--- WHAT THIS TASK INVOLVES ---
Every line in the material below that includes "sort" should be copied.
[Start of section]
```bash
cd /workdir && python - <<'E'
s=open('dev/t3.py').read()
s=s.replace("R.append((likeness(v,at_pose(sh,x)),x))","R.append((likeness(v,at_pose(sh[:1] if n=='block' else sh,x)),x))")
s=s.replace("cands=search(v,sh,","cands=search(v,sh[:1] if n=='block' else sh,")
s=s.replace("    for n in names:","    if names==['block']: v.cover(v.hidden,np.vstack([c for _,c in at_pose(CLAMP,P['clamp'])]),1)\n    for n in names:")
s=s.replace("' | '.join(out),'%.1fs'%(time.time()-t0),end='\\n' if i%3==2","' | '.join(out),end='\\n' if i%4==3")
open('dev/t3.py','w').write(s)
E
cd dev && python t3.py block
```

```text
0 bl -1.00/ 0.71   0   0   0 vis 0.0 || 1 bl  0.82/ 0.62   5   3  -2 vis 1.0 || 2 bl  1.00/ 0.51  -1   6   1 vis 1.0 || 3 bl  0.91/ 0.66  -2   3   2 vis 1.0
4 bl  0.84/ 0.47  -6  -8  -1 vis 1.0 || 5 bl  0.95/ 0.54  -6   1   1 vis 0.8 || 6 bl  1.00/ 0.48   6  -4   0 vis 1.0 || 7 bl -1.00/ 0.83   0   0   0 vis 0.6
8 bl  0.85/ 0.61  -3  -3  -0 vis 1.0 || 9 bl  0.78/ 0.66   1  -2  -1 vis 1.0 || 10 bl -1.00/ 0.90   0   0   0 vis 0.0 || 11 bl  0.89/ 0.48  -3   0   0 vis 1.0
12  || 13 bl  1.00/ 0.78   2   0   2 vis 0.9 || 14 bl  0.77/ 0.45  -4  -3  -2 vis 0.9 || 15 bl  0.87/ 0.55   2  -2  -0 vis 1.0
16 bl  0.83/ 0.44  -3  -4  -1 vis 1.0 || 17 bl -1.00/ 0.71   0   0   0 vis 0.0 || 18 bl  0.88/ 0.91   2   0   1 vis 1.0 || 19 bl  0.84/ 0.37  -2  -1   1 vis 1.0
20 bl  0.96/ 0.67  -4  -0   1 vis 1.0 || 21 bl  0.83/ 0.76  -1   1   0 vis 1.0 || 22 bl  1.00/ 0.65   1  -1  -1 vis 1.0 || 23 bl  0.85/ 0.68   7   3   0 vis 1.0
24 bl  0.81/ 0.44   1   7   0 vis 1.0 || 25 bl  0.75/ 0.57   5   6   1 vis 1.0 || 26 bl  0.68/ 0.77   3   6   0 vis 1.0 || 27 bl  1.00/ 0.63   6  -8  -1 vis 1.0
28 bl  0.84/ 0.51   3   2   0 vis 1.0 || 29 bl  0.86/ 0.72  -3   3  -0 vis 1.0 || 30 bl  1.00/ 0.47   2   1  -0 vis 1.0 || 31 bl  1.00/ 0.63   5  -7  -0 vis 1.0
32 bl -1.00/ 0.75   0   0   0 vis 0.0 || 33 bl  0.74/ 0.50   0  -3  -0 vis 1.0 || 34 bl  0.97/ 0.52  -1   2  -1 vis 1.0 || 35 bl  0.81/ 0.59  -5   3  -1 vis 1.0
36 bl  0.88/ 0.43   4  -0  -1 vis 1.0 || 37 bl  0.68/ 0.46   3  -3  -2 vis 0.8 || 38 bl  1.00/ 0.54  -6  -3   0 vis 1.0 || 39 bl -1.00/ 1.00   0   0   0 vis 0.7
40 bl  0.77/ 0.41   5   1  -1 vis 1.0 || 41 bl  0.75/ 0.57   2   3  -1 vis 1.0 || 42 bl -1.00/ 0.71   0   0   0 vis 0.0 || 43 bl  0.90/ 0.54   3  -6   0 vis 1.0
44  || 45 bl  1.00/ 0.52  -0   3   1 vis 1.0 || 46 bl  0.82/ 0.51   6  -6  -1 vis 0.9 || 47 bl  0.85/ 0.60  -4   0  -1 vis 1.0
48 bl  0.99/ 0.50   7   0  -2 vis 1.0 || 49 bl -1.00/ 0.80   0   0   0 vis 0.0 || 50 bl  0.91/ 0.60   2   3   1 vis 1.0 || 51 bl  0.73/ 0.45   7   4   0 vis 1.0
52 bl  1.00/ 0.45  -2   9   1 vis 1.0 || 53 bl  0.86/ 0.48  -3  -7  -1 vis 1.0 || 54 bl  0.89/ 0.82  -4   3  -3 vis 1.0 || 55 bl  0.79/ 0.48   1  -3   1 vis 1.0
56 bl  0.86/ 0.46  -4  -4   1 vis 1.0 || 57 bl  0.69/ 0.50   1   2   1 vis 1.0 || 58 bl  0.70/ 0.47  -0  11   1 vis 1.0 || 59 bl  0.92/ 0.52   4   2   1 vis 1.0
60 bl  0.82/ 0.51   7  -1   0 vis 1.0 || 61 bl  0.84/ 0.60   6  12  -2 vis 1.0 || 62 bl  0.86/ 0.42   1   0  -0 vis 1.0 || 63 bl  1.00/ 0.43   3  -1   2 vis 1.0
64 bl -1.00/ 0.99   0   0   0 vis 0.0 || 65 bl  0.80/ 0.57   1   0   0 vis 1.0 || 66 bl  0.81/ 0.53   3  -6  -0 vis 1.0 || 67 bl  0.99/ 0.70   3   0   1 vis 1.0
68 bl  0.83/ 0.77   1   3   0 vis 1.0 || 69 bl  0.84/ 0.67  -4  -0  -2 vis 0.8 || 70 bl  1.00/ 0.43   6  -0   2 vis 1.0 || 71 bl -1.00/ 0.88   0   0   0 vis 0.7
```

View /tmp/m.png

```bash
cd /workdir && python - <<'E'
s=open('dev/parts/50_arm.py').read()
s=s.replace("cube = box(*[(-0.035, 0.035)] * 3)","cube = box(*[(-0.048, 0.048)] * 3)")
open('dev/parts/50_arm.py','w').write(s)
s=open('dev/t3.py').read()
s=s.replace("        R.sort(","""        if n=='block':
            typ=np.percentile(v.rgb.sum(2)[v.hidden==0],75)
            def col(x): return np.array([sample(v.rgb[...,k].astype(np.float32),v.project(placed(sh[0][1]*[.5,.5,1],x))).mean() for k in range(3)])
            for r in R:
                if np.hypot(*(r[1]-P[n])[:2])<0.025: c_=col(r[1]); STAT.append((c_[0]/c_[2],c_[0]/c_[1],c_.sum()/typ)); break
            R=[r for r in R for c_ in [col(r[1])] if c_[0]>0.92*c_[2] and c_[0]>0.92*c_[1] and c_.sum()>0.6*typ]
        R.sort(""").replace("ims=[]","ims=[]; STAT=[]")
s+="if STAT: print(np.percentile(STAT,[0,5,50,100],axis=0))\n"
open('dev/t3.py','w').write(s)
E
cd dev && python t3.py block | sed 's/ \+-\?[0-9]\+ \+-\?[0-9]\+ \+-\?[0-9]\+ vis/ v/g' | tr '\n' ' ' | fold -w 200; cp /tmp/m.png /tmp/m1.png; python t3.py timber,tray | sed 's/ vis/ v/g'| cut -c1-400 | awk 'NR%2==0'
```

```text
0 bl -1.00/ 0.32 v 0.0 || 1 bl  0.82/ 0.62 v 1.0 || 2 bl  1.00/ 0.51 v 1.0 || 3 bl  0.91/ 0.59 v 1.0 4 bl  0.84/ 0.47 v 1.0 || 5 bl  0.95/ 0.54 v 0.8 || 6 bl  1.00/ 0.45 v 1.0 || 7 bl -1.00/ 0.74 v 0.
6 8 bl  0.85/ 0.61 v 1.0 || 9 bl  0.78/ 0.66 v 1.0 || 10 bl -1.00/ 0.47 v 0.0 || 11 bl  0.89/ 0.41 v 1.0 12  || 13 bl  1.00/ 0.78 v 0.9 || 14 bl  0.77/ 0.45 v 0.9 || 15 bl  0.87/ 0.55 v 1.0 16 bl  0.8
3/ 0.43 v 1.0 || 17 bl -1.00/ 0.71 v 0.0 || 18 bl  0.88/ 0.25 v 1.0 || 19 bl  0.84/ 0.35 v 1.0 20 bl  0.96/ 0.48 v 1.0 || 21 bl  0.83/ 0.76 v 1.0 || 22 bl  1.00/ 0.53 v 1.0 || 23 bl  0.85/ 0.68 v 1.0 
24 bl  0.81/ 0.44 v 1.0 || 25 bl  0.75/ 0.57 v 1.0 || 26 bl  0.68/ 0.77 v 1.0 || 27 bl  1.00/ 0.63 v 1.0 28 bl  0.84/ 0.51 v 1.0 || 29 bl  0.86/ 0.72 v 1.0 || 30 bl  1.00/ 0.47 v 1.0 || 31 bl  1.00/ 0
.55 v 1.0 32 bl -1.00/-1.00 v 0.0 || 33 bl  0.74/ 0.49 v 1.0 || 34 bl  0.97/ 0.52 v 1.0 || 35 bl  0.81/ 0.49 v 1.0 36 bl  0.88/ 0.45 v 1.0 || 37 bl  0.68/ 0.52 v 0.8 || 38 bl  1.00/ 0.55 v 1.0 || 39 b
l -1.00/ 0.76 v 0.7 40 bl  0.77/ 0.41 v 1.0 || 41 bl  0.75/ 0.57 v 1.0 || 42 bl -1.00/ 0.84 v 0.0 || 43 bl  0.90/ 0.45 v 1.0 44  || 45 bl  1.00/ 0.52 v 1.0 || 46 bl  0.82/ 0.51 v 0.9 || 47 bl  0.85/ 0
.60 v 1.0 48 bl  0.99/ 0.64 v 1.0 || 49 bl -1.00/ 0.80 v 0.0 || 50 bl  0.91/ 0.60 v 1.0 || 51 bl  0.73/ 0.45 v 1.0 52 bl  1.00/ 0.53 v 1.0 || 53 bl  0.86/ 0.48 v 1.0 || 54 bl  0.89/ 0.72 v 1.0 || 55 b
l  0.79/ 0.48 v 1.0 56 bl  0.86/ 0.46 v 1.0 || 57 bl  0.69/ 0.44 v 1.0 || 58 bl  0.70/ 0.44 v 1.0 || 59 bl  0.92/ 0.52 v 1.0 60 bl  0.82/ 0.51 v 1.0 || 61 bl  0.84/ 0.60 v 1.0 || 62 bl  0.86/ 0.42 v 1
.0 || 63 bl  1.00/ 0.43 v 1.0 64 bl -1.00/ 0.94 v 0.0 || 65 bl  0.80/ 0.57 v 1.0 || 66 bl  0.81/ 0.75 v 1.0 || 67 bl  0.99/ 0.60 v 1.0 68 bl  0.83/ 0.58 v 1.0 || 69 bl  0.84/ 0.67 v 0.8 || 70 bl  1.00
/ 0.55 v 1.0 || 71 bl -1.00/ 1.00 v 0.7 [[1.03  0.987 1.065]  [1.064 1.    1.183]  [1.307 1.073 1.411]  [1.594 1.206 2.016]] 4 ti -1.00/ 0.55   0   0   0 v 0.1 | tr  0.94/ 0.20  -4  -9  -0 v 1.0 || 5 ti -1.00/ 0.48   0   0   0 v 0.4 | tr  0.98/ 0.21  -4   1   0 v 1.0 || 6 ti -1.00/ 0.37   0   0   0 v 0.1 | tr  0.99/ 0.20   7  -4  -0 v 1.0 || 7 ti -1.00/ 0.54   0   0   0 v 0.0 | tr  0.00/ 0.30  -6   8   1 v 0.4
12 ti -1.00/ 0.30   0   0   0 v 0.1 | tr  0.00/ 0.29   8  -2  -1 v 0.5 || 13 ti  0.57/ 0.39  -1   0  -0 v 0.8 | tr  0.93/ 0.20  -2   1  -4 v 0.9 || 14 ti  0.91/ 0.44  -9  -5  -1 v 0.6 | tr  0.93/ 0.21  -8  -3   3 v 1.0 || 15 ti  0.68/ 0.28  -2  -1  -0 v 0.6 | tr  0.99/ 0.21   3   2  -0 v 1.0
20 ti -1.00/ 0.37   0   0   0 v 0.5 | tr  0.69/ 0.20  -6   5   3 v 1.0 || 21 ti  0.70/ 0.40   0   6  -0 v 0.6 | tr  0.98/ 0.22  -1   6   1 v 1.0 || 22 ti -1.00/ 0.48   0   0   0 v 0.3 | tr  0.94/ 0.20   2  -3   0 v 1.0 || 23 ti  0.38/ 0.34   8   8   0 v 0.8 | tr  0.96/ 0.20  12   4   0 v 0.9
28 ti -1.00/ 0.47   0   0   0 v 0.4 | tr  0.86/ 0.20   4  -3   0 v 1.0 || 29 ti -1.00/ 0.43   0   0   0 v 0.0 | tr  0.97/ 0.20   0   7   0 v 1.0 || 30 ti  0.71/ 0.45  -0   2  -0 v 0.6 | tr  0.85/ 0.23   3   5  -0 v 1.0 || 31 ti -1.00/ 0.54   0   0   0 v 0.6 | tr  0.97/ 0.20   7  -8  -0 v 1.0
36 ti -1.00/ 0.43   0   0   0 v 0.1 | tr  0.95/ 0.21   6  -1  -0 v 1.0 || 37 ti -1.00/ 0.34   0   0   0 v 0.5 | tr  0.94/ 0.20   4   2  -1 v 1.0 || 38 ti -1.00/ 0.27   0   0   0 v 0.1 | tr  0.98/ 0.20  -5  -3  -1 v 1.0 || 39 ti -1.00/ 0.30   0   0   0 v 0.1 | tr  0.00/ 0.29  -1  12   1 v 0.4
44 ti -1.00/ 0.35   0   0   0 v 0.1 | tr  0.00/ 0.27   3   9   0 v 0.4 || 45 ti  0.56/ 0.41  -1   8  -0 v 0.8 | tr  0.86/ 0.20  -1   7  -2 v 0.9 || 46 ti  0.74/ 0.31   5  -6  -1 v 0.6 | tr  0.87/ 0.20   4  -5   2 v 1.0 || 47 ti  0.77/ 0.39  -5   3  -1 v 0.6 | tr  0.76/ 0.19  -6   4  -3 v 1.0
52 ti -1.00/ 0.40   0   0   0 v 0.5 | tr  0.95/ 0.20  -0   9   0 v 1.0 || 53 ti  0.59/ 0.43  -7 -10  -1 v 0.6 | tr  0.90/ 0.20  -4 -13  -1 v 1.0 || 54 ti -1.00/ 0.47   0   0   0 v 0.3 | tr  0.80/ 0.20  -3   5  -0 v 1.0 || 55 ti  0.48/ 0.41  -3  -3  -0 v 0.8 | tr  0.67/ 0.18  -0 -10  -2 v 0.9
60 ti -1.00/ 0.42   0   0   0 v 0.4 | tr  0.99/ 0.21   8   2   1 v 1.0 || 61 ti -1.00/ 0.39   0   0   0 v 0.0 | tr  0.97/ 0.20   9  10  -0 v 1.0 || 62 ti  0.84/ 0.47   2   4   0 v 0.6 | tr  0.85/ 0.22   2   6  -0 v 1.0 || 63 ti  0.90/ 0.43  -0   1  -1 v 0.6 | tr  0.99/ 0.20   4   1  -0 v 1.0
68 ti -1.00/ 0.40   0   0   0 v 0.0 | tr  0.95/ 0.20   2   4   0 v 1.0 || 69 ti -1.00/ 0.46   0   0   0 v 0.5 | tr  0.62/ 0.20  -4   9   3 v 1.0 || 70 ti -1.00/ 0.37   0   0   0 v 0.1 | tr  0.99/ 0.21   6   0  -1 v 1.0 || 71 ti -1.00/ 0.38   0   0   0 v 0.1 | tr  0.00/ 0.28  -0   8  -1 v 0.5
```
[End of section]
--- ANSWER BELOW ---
s=s.replace("        R.sort(","""        if n=='block':
        R.sort(""").replace("ims=[]","ims=[]; STAT=[]")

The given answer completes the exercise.